It presents various cultural artifacts in a replica bookshelf, which would
have originally been designed to hold rare books. The installation includes
two videos, in them two children are filmed over a two-year period. In Topsy
Turvy, the children investigate their relationship to Arabic geography,
history and language, and discuss their efforts to learn Arabic as they move
through familiar sites. In Les langues du monde, the setting is the library
and a third person reads in French a text on the Arabic language.
Moving between fragments of English, French and Arabic, L'espace
de l'alphabet - II asks the viewer to question definitions of identity as
belonging exclusively to the realm of language. "

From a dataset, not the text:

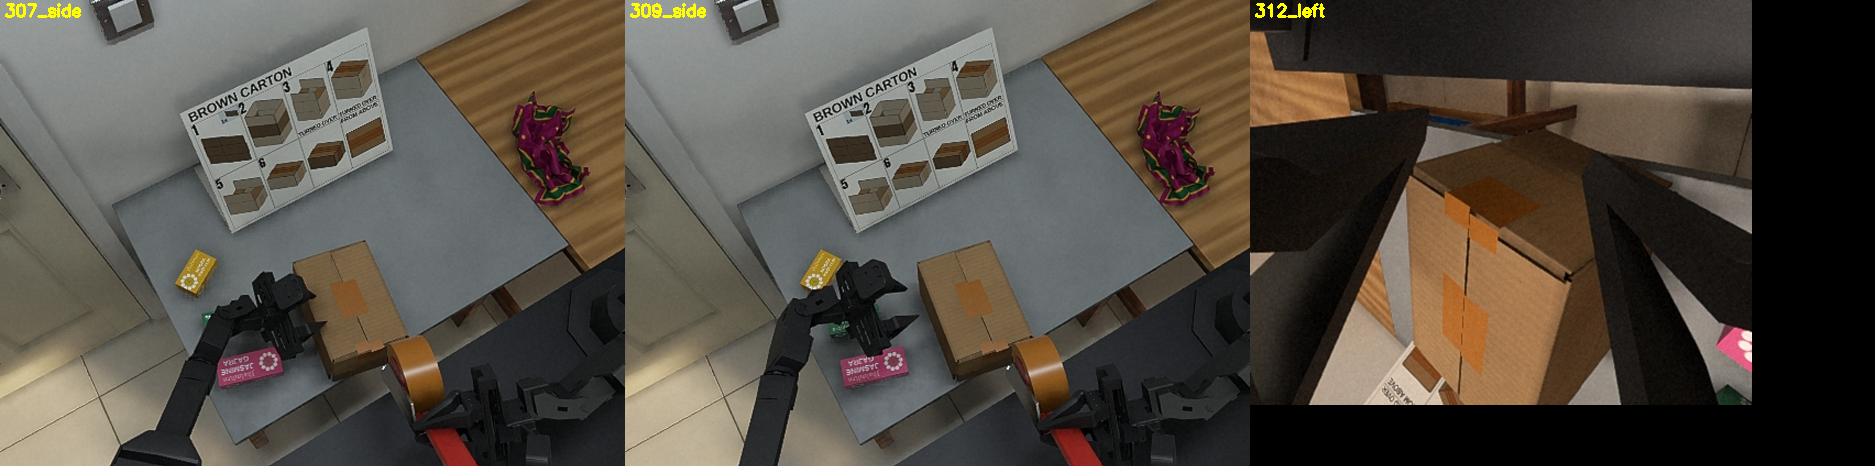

Excerpt from the artist's statement
Jamelie Hassan was born in 1948 in London, Ontario. Her maternal
grandfather and her father travelled from mountain villages in Lebanon to
North America in the early 1900s, fleeing Turkish military conscription and
the First World War. After completing her high school studies, Jamelie
Hassan travelled to Rome (1967) and Beirut (1968), where she studied art.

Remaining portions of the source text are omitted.